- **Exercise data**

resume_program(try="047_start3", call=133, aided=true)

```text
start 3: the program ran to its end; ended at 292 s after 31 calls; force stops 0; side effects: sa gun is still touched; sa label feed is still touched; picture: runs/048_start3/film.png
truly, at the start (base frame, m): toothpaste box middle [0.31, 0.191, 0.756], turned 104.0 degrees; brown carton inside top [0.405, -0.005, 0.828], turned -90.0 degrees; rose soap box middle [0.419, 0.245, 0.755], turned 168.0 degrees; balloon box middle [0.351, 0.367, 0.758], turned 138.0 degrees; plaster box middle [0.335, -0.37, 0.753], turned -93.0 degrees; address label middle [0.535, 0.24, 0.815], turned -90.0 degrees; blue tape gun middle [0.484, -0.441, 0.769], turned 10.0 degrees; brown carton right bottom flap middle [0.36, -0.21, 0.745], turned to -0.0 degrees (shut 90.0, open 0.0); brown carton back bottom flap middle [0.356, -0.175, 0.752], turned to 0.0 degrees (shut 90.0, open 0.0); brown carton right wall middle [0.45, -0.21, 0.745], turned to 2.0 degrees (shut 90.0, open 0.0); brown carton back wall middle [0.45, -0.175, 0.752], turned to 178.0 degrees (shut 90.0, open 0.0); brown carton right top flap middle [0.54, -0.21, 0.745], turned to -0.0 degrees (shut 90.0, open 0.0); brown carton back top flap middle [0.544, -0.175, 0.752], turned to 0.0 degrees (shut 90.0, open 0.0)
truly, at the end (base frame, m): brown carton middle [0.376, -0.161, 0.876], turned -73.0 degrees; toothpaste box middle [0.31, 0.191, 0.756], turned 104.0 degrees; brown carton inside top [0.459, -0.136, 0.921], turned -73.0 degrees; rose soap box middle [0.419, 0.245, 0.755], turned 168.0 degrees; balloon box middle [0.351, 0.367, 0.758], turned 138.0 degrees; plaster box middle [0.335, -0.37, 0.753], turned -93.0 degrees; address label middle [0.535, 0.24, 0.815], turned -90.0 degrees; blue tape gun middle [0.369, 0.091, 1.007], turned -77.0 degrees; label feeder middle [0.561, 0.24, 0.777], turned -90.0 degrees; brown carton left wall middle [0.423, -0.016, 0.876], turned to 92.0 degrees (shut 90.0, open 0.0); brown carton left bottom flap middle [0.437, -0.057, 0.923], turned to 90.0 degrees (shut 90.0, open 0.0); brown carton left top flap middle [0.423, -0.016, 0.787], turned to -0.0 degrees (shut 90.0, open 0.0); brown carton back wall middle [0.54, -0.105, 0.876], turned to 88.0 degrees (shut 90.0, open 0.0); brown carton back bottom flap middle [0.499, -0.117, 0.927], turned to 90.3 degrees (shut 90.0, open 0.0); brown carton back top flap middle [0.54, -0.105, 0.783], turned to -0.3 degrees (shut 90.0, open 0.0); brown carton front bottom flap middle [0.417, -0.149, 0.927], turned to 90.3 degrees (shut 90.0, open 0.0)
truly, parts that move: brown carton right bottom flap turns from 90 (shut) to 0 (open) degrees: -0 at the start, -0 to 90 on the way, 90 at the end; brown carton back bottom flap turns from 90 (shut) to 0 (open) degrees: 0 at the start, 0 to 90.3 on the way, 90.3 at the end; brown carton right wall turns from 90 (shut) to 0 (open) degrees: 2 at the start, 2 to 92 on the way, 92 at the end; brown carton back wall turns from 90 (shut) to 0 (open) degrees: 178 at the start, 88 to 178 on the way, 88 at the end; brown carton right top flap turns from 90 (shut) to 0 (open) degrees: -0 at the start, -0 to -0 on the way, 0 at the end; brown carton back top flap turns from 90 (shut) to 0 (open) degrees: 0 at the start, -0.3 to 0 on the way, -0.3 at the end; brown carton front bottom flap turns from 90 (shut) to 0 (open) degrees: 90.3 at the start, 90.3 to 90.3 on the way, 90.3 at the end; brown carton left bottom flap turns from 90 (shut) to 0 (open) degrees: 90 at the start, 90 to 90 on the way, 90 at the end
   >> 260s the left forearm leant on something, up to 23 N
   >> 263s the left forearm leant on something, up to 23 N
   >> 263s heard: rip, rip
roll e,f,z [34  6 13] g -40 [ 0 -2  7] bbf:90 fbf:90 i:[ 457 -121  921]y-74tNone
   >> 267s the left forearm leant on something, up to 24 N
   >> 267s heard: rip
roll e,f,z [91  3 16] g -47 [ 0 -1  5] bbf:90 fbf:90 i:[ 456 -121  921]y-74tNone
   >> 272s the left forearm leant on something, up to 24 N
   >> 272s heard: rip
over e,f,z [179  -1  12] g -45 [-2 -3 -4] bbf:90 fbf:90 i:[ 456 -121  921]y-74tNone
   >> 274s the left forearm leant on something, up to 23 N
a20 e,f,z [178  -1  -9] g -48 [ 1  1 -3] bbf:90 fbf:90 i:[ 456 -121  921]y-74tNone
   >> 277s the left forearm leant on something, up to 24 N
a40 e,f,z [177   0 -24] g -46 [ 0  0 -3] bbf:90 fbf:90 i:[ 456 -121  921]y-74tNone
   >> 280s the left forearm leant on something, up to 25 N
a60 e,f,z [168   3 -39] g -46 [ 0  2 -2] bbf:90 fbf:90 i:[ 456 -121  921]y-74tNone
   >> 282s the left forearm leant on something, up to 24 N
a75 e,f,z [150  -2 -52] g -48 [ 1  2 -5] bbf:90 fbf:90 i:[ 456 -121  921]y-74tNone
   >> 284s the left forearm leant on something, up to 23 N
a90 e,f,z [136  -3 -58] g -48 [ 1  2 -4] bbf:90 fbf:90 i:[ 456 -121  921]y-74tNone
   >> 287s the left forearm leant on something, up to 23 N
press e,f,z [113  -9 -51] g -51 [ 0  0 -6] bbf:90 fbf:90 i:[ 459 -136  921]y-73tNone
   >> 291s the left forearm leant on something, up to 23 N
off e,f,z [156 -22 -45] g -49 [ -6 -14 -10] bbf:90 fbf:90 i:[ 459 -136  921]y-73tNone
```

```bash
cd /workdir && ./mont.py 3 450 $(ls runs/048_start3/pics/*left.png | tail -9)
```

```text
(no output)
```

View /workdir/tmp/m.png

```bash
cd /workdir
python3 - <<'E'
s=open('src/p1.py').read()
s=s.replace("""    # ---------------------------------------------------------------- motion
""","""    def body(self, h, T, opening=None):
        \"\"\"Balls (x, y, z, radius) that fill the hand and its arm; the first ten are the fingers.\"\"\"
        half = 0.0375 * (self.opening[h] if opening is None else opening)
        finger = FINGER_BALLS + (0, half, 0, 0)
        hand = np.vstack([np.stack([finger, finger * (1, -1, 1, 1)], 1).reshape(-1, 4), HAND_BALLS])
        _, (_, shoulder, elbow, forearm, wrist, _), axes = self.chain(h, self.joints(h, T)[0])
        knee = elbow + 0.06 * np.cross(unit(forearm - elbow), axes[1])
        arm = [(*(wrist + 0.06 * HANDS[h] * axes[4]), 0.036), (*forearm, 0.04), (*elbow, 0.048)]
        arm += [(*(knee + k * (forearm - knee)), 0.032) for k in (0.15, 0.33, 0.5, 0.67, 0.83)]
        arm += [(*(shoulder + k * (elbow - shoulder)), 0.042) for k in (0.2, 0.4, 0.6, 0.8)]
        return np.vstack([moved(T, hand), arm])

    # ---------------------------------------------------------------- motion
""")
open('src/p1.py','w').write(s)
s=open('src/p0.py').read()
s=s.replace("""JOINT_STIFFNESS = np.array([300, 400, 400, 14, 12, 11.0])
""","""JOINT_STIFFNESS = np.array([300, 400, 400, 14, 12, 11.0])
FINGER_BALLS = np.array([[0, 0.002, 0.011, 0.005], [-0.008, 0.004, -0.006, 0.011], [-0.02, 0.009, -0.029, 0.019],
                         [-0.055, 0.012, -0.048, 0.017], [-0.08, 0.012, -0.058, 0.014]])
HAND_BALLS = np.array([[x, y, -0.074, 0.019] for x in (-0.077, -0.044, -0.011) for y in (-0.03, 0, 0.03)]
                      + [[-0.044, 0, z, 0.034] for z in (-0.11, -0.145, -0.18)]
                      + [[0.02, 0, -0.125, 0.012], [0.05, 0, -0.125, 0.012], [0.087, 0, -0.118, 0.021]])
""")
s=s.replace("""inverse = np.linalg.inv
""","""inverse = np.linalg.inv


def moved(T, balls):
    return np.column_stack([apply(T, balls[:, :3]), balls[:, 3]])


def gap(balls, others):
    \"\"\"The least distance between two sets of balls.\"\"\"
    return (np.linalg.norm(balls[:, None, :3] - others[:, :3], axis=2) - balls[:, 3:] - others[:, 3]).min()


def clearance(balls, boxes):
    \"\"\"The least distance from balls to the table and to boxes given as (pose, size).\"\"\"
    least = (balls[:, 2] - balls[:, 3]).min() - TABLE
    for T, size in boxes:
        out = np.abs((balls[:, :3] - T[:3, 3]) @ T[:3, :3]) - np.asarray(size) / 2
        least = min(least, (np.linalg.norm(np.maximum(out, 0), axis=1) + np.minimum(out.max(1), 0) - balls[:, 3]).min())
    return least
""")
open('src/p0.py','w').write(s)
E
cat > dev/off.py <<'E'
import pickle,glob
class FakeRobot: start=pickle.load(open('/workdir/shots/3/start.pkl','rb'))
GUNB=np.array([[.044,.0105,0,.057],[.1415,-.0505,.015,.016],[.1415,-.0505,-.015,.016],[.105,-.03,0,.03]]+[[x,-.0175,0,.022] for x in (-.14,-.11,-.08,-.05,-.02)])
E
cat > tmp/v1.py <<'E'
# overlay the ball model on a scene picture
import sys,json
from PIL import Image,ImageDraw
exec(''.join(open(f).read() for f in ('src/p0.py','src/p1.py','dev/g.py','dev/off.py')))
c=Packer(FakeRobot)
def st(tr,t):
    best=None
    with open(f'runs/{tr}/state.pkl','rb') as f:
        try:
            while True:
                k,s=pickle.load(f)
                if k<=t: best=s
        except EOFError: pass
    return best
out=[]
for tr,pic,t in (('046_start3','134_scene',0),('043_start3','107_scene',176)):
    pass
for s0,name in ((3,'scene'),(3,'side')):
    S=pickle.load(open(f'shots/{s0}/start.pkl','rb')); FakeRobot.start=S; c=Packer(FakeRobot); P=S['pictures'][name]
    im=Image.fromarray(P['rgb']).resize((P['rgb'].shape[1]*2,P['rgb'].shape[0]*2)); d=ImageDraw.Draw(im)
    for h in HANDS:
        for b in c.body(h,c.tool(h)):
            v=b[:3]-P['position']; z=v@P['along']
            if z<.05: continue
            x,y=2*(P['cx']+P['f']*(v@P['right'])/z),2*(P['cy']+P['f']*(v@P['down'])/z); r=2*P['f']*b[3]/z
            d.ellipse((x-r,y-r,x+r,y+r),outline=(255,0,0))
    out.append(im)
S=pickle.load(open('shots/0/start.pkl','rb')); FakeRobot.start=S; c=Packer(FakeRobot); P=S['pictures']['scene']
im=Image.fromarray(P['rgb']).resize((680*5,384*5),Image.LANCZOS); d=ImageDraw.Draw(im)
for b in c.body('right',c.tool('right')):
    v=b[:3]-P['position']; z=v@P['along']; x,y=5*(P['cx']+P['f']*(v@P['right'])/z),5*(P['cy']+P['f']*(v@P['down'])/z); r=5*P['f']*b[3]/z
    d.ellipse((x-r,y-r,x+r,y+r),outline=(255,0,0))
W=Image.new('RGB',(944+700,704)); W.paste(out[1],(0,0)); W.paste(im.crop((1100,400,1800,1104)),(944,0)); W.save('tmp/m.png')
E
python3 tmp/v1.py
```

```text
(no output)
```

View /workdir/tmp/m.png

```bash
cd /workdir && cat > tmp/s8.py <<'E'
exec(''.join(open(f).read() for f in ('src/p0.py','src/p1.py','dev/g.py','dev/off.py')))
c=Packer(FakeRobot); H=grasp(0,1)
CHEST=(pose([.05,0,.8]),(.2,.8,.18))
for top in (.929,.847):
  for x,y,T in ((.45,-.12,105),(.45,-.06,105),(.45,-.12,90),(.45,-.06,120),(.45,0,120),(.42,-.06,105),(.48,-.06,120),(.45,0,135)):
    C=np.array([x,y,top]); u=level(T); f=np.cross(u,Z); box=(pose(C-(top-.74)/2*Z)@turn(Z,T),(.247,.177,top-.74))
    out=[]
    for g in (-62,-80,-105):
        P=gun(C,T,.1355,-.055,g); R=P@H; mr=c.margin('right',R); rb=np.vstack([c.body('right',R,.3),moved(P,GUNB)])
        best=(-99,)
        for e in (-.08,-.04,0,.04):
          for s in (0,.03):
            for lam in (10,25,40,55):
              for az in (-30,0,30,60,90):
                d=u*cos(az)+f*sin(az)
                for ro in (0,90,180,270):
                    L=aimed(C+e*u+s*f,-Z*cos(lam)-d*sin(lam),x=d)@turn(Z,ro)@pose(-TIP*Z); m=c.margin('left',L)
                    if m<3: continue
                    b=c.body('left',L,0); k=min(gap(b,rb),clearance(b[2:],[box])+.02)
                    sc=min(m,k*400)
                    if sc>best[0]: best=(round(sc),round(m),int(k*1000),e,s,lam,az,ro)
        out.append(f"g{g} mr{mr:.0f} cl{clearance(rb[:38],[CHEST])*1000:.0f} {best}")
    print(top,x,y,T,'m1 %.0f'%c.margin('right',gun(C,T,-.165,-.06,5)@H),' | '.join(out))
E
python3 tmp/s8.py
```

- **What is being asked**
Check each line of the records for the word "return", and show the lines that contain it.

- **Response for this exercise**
        return np.vstack([moved(T, hand), arm])
    return np.column_stack([apply(T, balls[:, :3]), balls[:, 3]])
    return (np.linalg.norm(balls[:, None, :3] - others[:, :3], axis=2) - balls[:, 3:] - others[:, 3]).min()
    return least
    return best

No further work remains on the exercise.